Sir Keir Starmer will this week face questions about the tax raid from senior MPs when he appears before the influential Liaison Committee in Parliament for the first time on Thursday.
Meanwhile, farmers will be joining Ms Badenoch for the summit at the London Palladium on Monday to demonstrate their opposition.
The Government has been accused of downplaying the impact of its inheritance tax changes.
Experts from the Central Association of Agricultural Valuers have suggested that 2,500 farmers will be hit every year by the overhaul, five times as many as official estimates.
Tom Bradshaw, president of the National Farmers’ Union (NFU), has warned that some elderly and ill landowners may commit suicide to pass assets on before the changes are introduced.
On Monday, trade groups representing 160,000 family-owned businesses will write to Ms Reeves calling for the Government to reconsider the changes by launching a consultation.
The letter, organised by Family Business UK and signed by groups including the National Farmers Union, British Independent Retailers Association and Hospitality UK, warns that the economy will be “starved of much needed investment leading to forced, premature business sales and the loss of jobs in constituencies across the country”.
It adds that BPR and APR “are not loopholes” but designed to encourage investment.
CBI Economics, a branch of the business group, surveyed family-owned businesses for an analysis of BPR, which applies to businesses’ buildings and machinery. Cutting BPR is expected to account for more than three quarters of the extra £1.8bn the Treasury expects to bring in by 2030.
It found that 85pc of family businesses plan to decrease investment and that more than half – 54pc – expect to cut jobs as a result of the changes.

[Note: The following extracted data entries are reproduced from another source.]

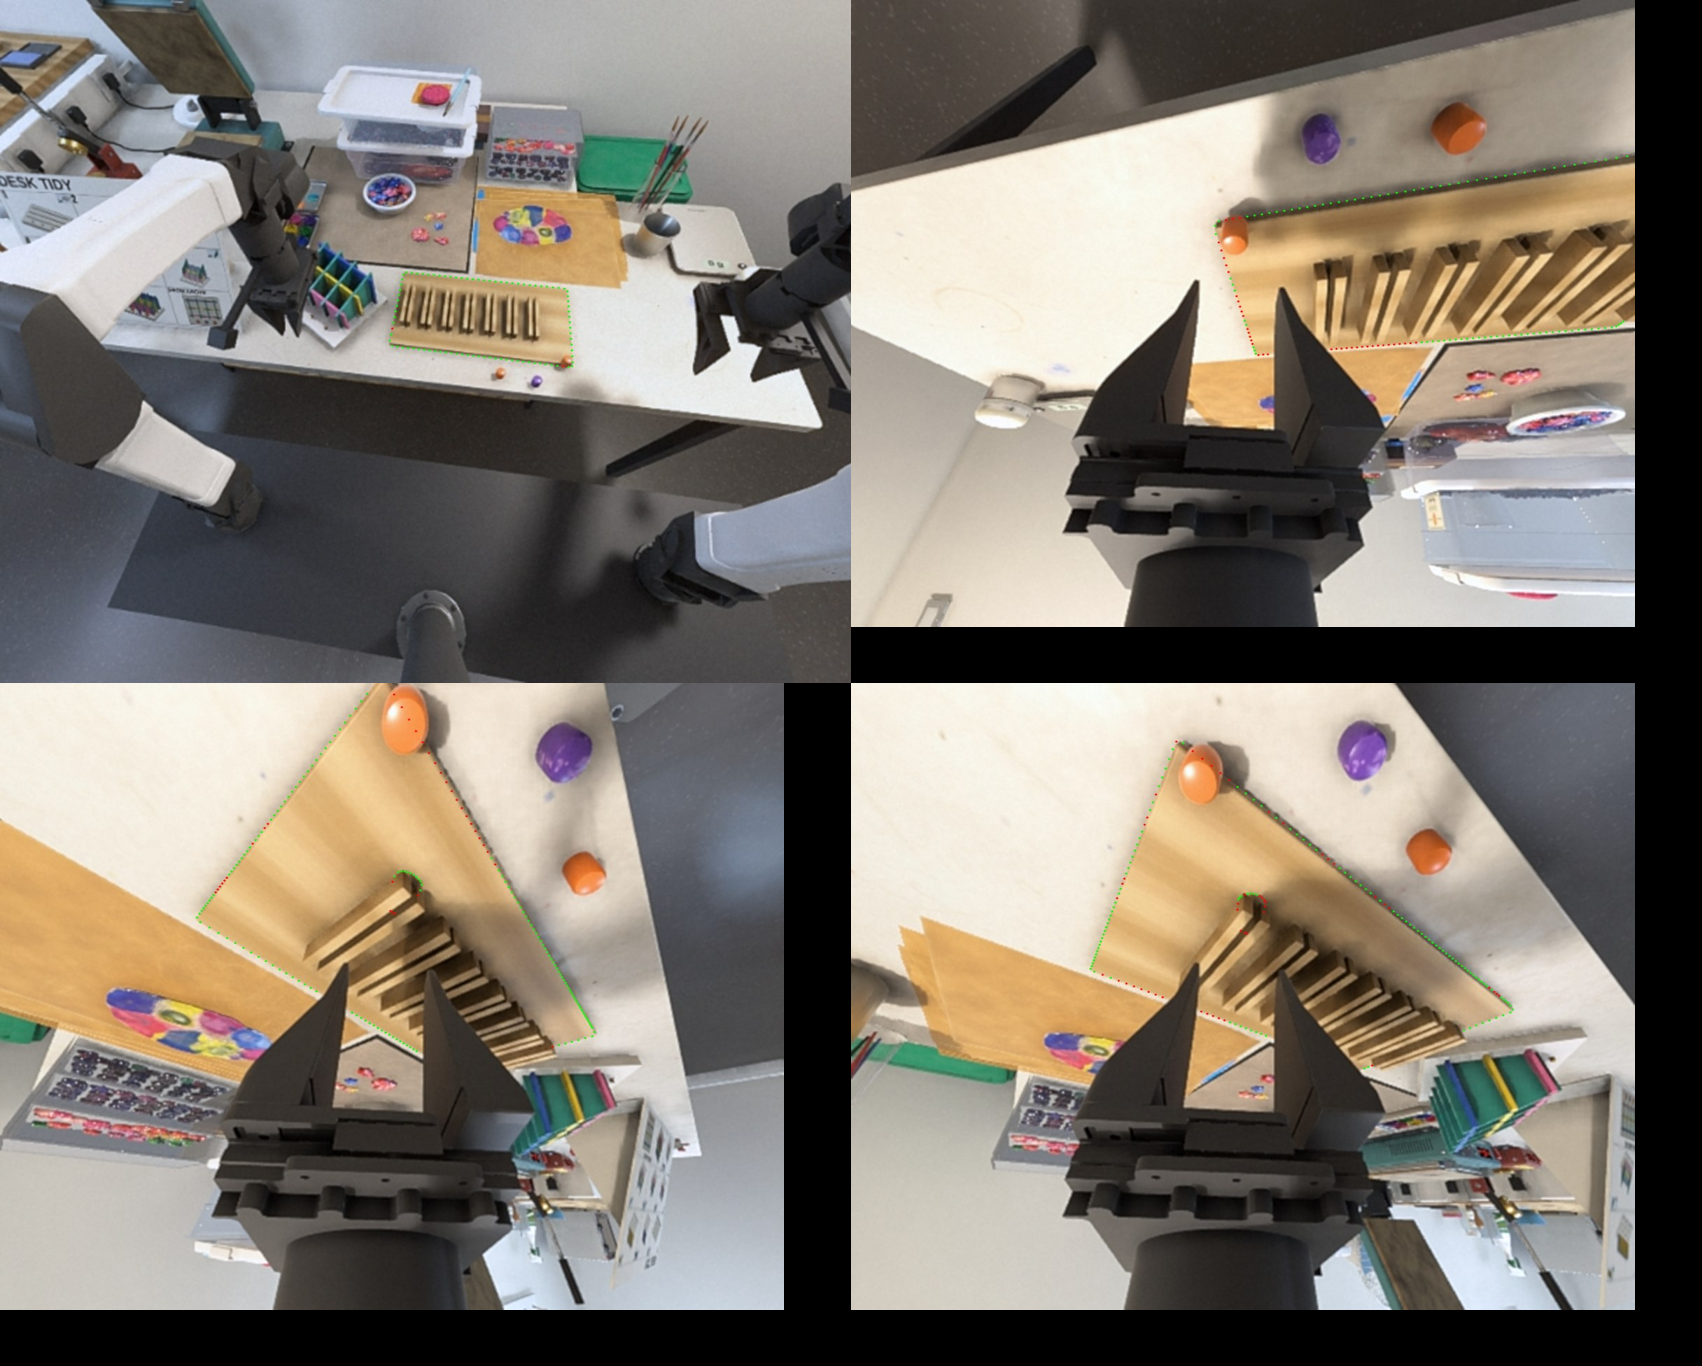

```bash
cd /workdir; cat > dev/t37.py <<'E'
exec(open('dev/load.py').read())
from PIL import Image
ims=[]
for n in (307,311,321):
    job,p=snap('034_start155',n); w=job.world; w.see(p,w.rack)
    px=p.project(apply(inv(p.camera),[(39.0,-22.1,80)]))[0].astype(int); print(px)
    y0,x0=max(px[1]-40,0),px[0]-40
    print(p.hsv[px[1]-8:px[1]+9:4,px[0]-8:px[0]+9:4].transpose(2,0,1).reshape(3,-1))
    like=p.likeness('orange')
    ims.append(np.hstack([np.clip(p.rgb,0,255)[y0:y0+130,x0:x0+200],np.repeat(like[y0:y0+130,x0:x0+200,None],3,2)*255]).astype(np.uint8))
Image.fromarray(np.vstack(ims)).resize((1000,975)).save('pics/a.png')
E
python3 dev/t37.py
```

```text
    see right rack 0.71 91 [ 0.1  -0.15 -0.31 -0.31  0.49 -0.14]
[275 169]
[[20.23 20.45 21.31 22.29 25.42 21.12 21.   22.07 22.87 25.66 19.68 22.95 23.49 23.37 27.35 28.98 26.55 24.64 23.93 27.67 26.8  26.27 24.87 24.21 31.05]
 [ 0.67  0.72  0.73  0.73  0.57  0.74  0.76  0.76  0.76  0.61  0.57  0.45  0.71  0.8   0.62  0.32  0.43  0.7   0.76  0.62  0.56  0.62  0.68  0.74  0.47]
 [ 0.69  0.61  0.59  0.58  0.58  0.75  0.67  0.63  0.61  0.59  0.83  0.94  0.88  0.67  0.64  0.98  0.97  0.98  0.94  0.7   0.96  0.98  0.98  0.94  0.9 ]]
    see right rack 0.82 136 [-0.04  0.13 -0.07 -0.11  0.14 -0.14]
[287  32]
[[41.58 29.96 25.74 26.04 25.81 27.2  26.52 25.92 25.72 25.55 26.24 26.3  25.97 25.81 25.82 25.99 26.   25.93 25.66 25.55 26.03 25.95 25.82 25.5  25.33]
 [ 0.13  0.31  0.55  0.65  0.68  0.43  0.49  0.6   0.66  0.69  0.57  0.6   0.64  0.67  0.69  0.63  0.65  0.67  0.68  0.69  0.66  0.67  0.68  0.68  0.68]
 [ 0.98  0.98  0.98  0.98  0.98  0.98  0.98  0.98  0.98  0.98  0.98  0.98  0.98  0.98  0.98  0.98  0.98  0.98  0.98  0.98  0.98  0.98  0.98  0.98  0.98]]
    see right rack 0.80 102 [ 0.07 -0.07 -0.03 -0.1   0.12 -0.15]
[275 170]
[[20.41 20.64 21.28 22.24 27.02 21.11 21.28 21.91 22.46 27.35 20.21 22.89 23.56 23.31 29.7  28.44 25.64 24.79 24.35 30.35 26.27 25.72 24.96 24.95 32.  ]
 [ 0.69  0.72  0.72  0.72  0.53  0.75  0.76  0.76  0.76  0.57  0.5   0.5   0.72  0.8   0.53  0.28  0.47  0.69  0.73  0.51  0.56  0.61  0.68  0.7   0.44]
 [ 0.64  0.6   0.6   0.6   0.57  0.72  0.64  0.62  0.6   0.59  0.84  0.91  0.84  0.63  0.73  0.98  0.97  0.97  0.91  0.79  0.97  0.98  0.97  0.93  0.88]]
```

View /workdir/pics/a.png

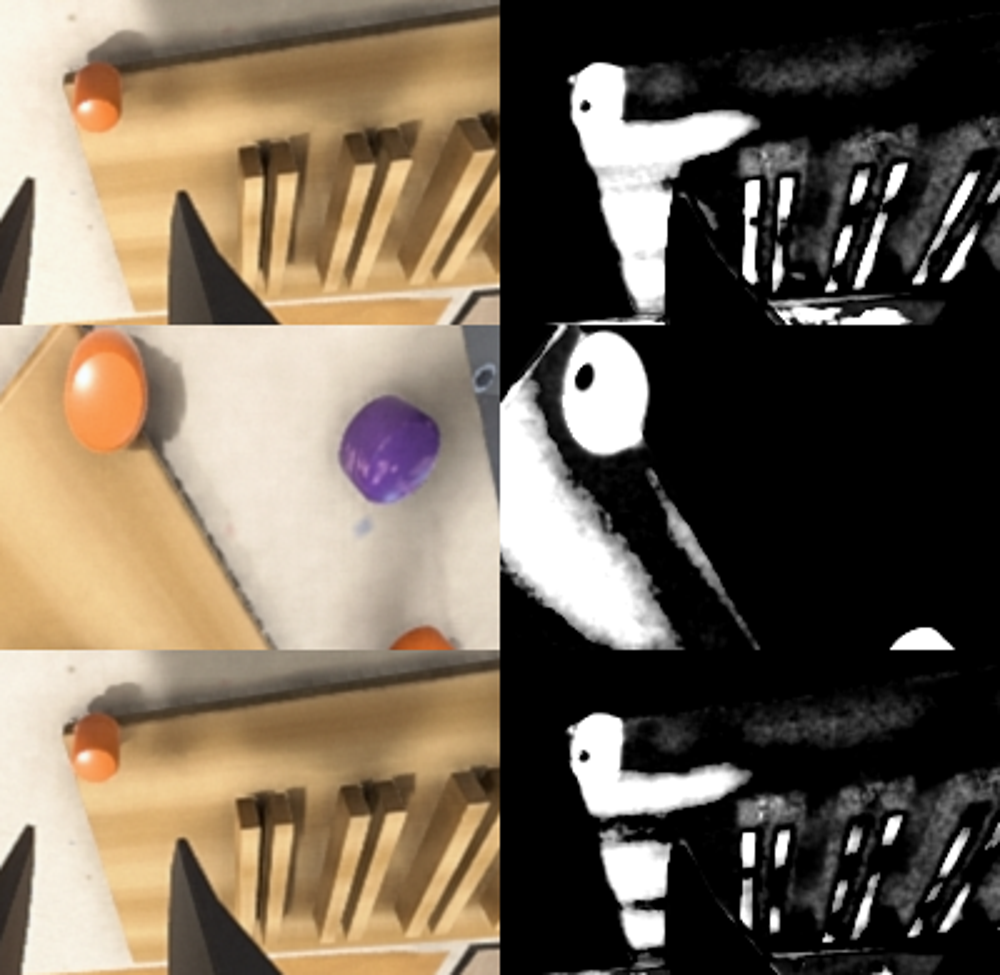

CBI Economics forecast that these changes would lead to gross value added – a measure of economic output – falling by £9.4bn by 2030.
Neil Davy, the chief executive of Family Business UK, said: “Already, family business owners are taking decisions to withhold planned investments and are putting recruitment on hold. Those working for family businesses are also extremely concerned, worried about how these changes might impact them.
“We do not believe that these are the outcomes the Government envisaged. So, we are calling on the Chancellor to meet and run a formal consultation, to find a solution that will protect the long-term interests of family businesses and farms and, crucially, the jobs and investment they provide.”
A growing rebellion against the tax has led to suggestions the changes could be watered down, with the first Labour MPs coming out against the policy. Last week a key backer of the proposal, Arun Advani of the CenTax think tank, said the thresholds could be raised to spare family farms.
A Treasury spokesman said: “Our commitment to business is resolute – we have capped corporation tax at 25pc, confirmed full permanent expensing, and are committed to working together with business to unlock more growth opportunities for our country.
“With our public services crumbling, a £22bn inherited fiscal black hole, and only 158 estates benefitting from over half a billion pounds in business property relief in 2021-22– more than half the total value – we had to make difficult choices to fix the foundations of the country and restore economic stability so businesses can thrive.
“We have set out our modelling on the impacts of the changes to BPR at the Budget, and, as is standard practice, we will publish further analysis of the impacts alongside the draft legislation expected in 2025.”